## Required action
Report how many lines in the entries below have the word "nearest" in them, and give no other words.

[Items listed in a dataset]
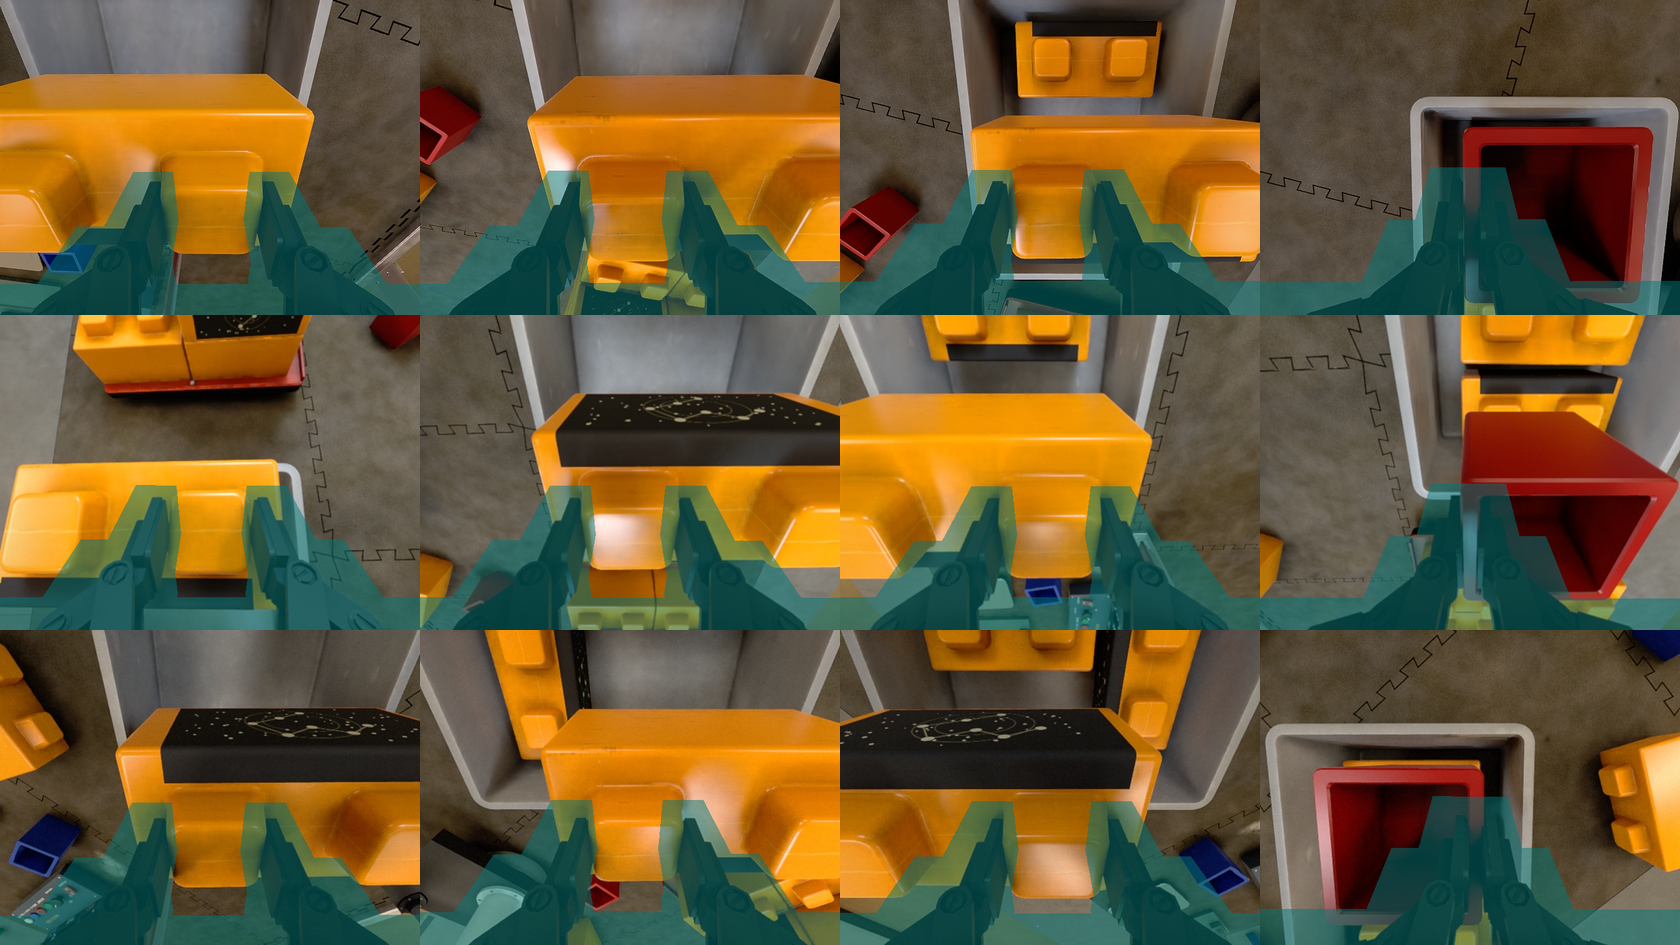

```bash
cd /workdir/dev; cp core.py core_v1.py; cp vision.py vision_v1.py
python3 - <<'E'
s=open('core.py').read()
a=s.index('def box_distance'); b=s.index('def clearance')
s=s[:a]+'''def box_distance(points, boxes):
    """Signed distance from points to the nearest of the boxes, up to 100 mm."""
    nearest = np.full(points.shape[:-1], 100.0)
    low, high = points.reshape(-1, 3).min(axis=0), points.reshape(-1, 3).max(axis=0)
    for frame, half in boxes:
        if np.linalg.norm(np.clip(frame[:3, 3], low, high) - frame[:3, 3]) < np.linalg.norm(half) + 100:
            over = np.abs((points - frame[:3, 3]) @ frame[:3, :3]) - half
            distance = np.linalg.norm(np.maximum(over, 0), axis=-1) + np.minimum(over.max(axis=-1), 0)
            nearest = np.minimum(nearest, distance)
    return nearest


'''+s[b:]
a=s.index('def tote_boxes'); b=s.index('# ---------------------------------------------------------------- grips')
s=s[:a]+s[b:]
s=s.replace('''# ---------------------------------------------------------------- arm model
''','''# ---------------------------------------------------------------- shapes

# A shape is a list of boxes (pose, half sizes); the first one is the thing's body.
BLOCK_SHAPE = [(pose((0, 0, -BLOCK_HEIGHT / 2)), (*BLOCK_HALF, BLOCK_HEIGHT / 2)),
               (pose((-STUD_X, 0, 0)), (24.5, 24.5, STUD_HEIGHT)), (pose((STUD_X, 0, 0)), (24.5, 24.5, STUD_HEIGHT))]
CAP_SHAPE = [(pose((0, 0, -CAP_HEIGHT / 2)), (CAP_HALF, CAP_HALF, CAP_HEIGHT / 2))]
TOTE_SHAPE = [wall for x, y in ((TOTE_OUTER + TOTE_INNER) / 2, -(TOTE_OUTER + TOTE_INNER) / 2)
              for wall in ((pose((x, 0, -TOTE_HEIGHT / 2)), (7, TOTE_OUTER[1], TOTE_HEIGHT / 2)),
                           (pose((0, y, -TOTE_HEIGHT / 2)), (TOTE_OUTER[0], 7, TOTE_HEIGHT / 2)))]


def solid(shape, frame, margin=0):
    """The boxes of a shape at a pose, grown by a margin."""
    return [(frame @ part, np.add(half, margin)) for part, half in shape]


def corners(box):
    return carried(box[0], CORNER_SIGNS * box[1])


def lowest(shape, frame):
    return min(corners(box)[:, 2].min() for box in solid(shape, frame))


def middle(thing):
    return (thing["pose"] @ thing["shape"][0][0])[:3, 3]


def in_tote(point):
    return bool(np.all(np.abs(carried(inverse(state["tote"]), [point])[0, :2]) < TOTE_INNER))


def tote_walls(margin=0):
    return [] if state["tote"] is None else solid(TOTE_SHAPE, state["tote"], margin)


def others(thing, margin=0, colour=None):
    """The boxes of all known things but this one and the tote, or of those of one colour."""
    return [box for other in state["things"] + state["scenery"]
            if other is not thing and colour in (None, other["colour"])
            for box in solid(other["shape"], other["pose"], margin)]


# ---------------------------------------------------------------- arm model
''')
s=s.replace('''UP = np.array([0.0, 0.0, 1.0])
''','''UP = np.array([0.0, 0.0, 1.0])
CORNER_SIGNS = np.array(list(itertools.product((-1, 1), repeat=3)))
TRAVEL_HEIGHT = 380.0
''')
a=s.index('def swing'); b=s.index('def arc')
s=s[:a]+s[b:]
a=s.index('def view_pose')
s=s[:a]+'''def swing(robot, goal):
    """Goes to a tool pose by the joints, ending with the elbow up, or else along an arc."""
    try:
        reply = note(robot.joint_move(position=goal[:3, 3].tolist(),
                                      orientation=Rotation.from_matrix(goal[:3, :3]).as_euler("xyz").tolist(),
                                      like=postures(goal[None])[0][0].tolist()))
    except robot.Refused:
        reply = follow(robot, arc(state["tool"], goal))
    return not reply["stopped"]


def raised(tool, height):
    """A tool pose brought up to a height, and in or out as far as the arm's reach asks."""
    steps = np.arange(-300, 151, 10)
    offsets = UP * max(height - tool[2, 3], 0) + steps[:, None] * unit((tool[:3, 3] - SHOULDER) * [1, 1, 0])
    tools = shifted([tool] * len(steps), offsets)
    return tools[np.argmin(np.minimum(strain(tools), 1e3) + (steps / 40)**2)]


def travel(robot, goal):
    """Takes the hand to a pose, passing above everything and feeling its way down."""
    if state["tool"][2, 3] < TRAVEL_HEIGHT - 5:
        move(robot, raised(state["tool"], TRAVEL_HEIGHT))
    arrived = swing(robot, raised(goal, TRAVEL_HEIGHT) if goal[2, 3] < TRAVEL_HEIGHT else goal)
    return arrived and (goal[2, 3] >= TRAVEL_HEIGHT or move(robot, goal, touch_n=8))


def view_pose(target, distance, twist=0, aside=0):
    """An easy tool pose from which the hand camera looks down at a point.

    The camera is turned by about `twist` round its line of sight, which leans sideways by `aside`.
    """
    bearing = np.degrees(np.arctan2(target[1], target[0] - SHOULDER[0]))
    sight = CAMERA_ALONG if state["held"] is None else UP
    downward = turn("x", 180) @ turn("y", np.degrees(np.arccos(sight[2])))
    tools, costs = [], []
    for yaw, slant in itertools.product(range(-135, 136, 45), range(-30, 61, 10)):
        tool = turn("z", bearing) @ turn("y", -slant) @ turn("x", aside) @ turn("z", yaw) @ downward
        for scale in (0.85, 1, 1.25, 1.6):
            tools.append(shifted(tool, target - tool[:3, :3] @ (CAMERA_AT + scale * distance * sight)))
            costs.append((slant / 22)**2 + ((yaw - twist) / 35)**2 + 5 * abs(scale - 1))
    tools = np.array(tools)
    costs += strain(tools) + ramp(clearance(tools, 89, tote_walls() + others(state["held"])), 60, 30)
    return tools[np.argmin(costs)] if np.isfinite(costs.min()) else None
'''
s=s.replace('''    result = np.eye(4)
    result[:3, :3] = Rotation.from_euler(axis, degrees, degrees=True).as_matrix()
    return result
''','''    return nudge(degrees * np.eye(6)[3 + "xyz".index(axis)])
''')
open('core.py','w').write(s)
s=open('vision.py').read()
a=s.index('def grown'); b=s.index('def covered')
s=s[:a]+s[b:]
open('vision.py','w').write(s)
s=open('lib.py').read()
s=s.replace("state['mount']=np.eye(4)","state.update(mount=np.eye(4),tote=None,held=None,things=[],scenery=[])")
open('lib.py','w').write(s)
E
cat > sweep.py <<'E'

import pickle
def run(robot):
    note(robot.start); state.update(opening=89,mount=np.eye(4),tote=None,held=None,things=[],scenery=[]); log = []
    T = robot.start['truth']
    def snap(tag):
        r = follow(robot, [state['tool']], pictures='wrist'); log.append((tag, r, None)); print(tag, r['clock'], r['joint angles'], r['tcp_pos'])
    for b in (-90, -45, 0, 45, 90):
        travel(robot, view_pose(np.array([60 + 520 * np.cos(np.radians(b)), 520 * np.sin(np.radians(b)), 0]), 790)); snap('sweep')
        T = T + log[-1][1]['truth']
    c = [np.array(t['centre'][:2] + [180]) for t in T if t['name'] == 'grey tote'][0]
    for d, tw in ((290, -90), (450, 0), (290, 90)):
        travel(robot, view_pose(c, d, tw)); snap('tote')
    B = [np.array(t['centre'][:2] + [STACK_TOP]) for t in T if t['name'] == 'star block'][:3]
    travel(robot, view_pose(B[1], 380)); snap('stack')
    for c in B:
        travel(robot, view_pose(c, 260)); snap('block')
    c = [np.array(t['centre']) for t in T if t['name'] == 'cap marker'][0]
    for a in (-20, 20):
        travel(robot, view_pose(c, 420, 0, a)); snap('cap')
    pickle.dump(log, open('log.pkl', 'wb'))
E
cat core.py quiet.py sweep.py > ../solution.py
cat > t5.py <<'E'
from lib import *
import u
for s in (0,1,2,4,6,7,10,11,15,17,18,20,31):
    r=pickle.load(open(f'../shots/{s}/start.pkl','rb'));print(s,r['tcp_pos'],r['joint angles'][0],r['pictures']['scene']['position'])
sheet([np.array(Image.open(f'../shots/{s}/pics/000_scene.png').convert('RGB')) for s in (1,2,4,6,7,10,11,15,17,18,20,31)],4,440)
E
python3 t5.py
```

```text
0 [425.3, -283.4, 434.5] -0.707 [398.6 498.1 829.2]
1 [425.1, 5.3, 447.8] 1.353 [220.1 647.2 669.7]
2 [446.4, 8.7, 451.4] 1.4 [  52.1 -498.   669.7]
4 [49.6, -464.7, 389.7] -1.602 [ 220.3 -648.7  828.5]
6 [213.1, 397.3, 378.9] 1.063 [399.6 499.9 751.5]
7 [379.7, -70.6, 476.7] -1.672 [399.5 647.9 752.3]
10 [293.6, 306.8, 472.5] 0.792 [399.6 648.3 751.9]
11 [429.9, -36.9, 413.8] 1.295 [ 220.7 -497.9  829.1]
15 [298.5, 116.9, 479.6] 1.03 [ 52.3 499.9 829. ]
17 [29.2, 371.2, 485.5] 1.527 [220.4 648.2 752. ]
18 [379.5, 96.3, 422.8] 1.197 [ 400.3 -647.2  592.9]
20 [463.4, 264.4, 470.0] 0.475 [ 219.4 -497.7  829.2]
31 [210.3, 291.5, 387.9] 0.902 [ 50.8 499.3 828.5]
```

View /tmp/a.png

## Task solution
4